Celebrating South Sudan

'When the new flag was raised, one bishop raised his hands to God, giving him the glory'

South Sudan 521 (photo credit: Charmaine Hedding)
South Sudan 521
(photo credit: Charmaine Hedding)
From Juba to Tel Aviv, South Sudanese joyously celebrated their independence on July 9, as the new nation officially ceded from the Islamist north and began rebuilding a homeland scarred by decades of civil war.
The Republic of Southern Sudan gained its freedom last month as a result of a referendum held in January, when 99 percent of the 3.9 million voters, mainly Christians and animists, approved a breakaway from the Islamist regime in Khartoum. The move split in two Africa’s largest nation, with the east-west border running through an area rich with oil deposits – a recipe for possible renewed conflict.
Even before Sudan gained its independence in the 1950s, the Christian population of the south feared that independence from Great Britain would only give way to another source of control – that of the Muslim Arab north.
The enmity between the Muslim north and Christian/animist south produced a long, bitter conflict which plagued the country for over six decades. Over time this civil war left nearly two million South Sudanese dead, while another four million were displaced, many ending up refugees scattered across the globe.

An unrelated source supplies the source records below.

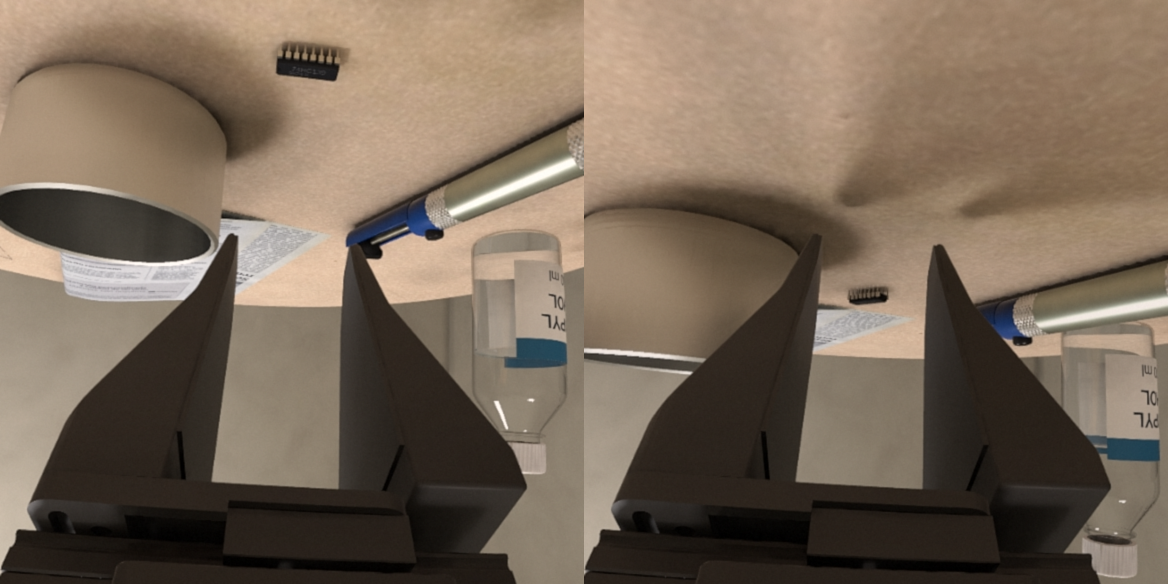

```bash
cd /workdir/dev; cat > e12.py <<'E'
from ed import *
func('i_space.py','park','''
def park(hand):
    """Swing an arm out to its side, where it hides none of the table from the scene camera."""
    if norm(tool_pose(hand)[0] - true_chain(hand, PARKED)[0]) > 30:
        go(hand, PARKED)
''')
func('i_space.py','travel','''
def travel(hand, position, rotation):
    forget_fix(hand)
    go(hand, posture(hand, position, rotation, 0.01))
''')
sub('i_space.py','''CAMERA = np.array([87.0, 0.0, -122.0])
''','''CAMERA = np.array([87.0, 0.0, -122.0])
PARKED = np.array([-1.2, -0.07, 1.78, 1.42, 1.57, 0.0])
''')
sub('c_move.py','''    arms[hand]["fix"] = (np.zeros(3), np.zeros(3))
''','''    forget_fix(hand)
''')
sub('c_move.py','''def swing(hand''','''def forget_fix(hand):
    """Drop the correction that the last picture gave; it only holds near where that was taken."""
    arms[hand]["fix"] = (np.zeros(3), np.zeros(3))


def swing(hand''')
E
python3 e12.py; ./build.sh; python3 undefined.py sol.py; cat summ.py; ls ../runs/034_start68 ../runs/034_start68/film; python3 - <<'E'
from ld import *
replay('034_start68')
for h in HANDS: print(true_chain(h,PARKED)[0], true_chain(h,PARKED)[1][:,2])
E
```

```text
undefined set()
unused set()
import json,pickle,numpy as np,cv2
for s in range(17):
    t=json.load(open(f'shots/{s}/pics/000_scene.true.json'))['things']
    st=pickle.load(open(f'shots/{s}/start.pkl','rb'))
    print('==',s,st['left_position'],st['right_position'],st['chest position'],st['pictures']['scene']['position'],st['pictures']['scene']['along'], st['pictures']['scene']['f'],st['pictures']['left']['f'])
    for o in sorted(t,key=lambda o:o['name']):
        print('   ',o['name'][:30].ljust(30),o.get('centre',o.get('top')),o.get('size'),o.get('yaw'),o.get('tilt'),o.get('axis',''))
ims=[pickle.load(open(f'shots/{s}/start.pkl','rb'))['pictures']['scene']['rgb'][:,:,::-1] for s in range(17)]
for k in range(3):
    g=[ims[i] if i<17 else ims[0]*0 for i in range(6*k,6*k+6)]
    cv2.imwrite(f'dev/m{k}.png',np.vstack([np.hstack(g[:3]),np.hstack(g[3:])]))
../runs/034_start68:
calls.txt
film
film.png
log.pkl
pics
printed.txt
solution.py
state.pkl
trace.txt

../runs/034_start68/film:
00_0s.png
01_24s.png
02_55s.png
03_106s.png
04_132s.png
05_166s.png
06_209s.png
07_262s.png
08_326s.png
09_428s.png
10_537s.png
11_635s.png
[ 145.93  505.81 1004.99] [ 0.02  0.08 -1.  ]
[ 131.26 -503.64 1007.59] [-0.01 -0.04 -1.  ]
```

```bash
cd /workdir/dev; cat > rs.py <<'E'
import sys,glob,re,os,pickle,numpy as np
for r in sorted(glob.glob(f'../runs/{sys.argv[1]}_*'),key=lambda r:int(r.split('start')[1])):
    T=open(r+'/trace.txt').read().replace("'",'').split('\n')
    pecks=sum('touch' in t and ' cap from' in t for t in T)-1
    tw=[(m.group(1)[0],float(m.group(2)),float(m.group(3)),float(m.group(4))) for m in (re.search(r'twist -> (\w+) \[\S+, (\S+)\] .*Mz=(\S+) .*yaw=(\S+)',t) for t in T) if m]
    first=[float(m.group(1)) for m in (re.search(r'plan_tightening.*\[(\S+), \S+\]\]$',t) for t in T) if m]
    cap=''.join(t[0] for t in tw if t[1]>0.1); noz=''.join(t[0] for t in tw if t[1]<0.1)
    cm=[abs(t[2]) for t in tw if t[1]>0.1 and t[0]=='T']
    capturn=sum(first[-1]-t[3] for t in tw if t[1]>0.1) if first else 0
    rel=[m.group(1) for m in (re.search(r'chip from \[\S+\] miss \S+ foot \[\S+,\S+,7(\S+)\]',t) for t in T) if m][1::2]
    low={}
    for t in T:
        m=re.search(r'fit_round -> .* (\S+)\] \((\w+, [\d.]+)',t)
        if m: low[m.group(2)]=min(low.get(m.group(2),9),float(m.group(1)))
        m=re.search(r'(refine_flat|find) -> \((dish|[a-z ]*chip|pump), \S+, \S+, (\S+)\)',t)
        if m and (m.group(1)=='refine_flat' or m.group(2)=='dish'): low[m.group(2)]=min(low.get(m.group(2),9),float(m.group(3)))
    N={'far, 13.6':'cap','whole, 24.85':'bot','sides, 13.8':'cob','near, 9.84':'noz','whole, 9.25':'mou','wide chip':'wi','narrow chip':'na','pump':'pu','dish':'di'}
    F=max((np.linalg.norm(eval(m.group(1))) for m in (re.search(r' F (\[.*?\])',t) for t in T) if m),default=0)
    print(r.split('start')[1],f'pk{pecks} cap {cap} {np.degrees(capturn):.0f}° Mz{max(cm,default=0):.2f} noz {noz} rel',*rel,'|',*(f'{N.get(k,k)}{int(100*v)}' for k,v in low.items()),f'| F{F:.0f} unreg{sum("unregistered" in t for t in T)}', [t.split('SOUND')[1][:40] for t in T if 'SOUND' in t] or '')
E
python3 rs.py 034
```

Therefore, when the decree of independence was read aloud in the capital of Juba and Salva Kir Mayardit was sworn in as the country’s new president, South Sudanese in the land and those dispersed all around the world joined in jubilant celebrations over their long-awaited freedom.
In Israel, the South Sudanese community of over 2,000 refugees thronged the streets near Tel Aviv’s busy central bus station to proudly mark the festive occasion. Revelers were dressed in T-shirts featuring a map of the newly created state as well as its new black, red, green and blue flag emblazoned with a yellow Star of Bethlehem.
In a Sudanese restaurant in Tel Aviv, Southerners watched live broadcasts from Juba on a big screen. They eagerly followed every step of the ceremony in an atmosphere which blended relief, hope and happiness. Smoke from various flavors of shisha highlighted the Sudanese cuisine on offer.
Meanwhile, a telephone call to Juba gave a live picture of events at groundzero for the celebrations. Charmaine Hedding, a Christian activist who has been assisting South Sudanese refugees in Israel in recent years, had decided to fly in and experience the historic moment firsthand. Also on hand were such dignitaries as UN Secretary General Ban Ki-moon, senior US diplomat Susan Rice and the crown prince of Norway.
“It is absolutely amazing! The streets in Juba are covered with people celebrating like never seen before,” she told The Christian Edition. “People are out on the streets with Sudanese flags everywhere… It is vibrating! “Every tribe is singing and dancing in their traditional costumes,” she continued. “The people are exuberant, overflowing with excitement and happiness. At the moment when they read the declaration and lowered the old Sudanese flag only to raise the new flag of the Republic of South Sudan, the stadium erupted. That was the moment; to see that flag flying high in the sky was spectacular.”
The celebrations were especially sweet for Hedding, who has spent the past five years helping desperate South Sudanese refugees infiltrating Israel from Egypt.
Under the auspices of the International Christian Embassy Jerusalem and later CBN’s Operation Blessing, she has spearheaded the effort within Israel to win fair treatment for this struggling community, finding them work, housing and schools for the children.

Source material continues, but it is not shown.